Instinct
If I may be allowed to use the word “habit,” without any implication as to the time or manner in which it took birth, so as to be equivalent to the corrected phrase “habit or disposition,” that is, as some general principle working in a man’s nature to determine how he will act, then an instinct, in the proper sense of the word, is an inherited habit, or in more accurate language, an inherited disposition. But since it is difficult to make sure whether a habit is inherited or is due to infantile training and tradition, I shall ask leave to employ the word “instinct” to cover both cases.

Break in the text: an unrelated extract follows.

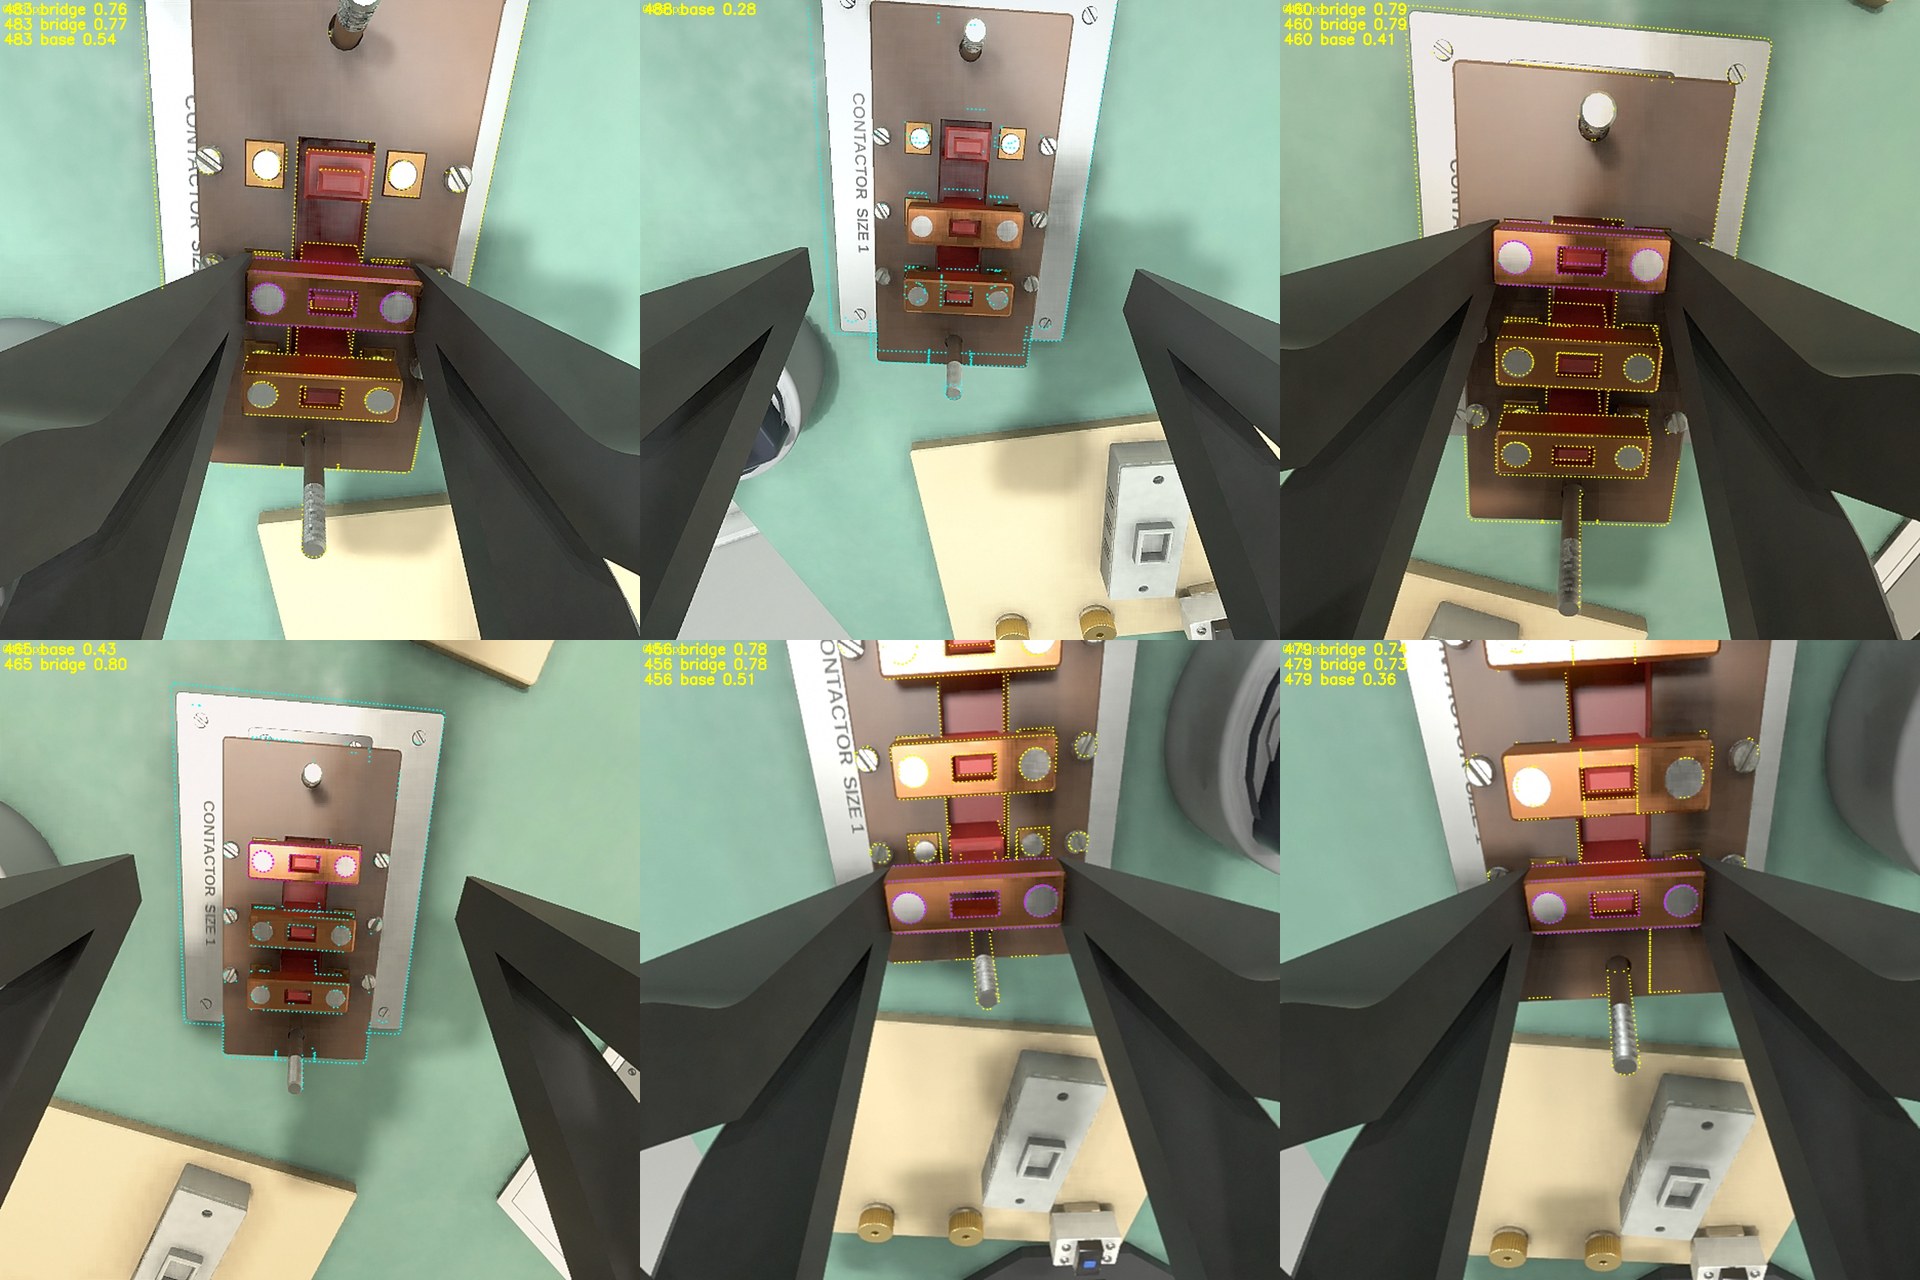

Should I be asked for a more explicit statement of what I mean by an “instinct,” I should [define it], after premissing that while action may, in the first place, be purely physical and open to outward inspection, it may also, in the second place, be purely mental and knowable (by others, at any rate, than the actor) only through outward symptoms or indirect effects, and thirdly it may be partly inward and partly outward, as when a person talks, involving some expenditure of potential energy, - that premissed, I say, I should define what I mean by an “instinct” as a way of voluntary acting prevalent almost universally among otherwise normal individual of at least one sex or other unmistakable natural part of a race (at some stage, or during recurring periods of their lives), which action conduces to the probable perpetuation of that race, and which, in the present stage of science, is not at once satisfactorily and fully explicable as a result of any more general way of mental action.
“Instinct” is nothing but the generalization of a certain kind of single voluntary responses of single animals to single stimuli, namely of those responses that have tendencies to produce similar ultimate (and usually beneficial) effects on the welfare of those animals or of their progeny, which effects, however, they can hardly be supposed to have divined and certainly not to have ascertained by reasoning.